Masayuki Kichikawa (Bank of America Merrill Lynch), Yuichi Kodama (Meiji Yasuda Life Insurance) and Jesper Koll (JP Morgan Securities) spoke today at the Foreign Correspondents Club of Japan on the topic of “Abenomics”—A Story of Success or Failure.
Unlike the “on-the-one-hand,” “on-the-other-hand” common parlance (some might say equivocation) of economists, the three speakers at the press conference were straight-forward: Koll and Kichikawa unabashedly bullish on Abenomics (Koll prefers the term “Nipponomics”), and Kodama, the lone pessimist among the group.

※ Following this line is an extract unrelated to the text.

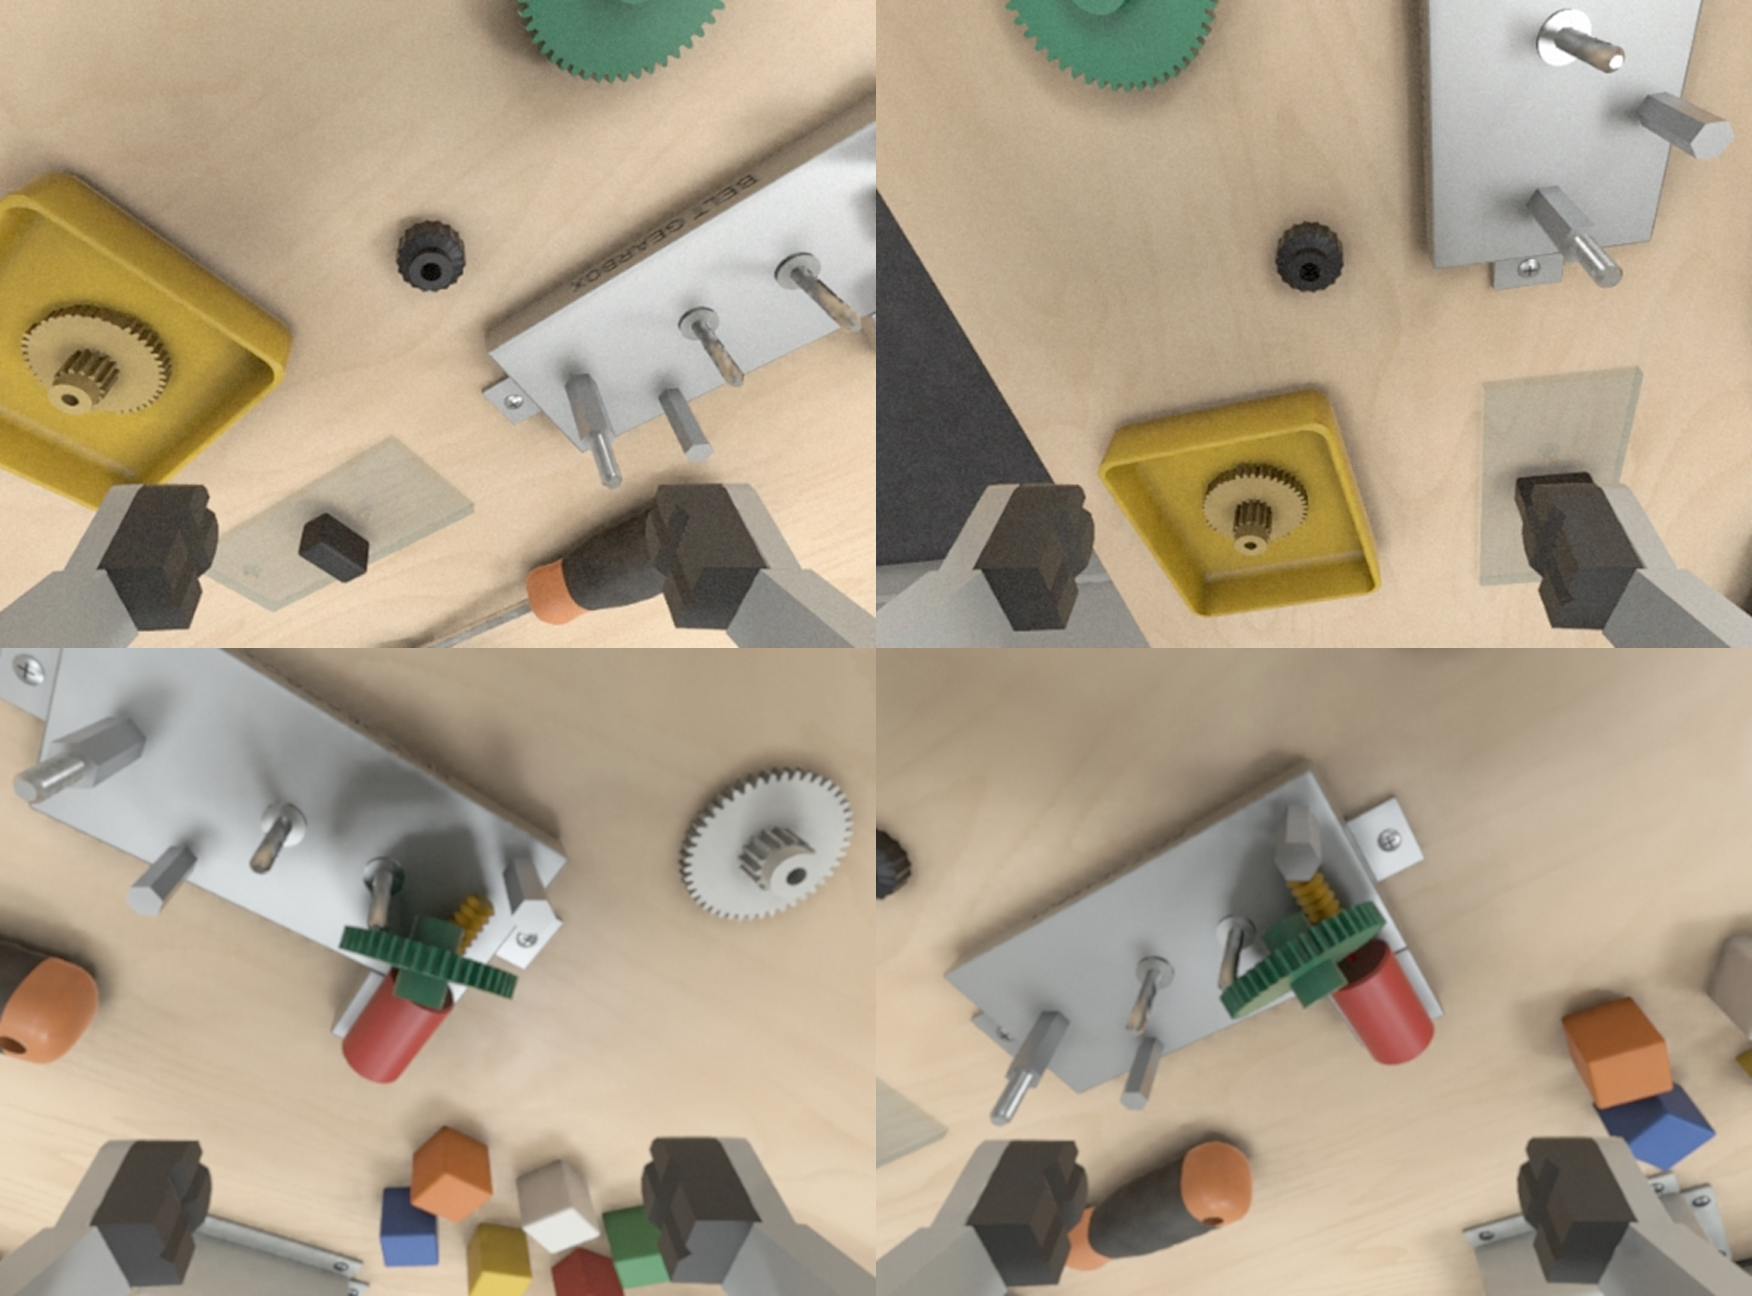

Three or four times Koll prefaced his positive comments with the phrase, “whether you like Abe or not,” which leads me to conjecture that he likes the economics of Abe, not his right-wing overtures. He makes his case that Abenomics will succeed—not because of Abe, but rather because of several other factors:
— the restructuring and realignment of the supply chain among Japanese corporates, or “Japan Inc.”
— a demographic “sweet spot.” Yes, Japan’s population is aging but the baby boomers have aged beyond the point where their income decline has been a drag on national income; their pensions or savings further stabilize drops in disposable income. Moreover, there are early signs of labor shortages of skilled workers in their 30’s and 40’s, a trend that will spur wage and income growth.
— the “Mr. and Ms. Watanabe” effect. Consumer spending will turn up, as indicated by rising prices in residential real estate for the first time since the “bubble” popped.
— stability of government. Other than Koizumi and Nakasone, no other prime minister has remained in office for more than two years in recent Japanese political history. Particularly if Abe wins big in the July 21 elections of the upper house, he would be the third, a rare chance to consolidate power and shoot boldly with his “third arrow.”
Koll predicts startling 3% inflation and 3% economic growth “by the time the Germans win the World Cup in 2014”, as he quipped.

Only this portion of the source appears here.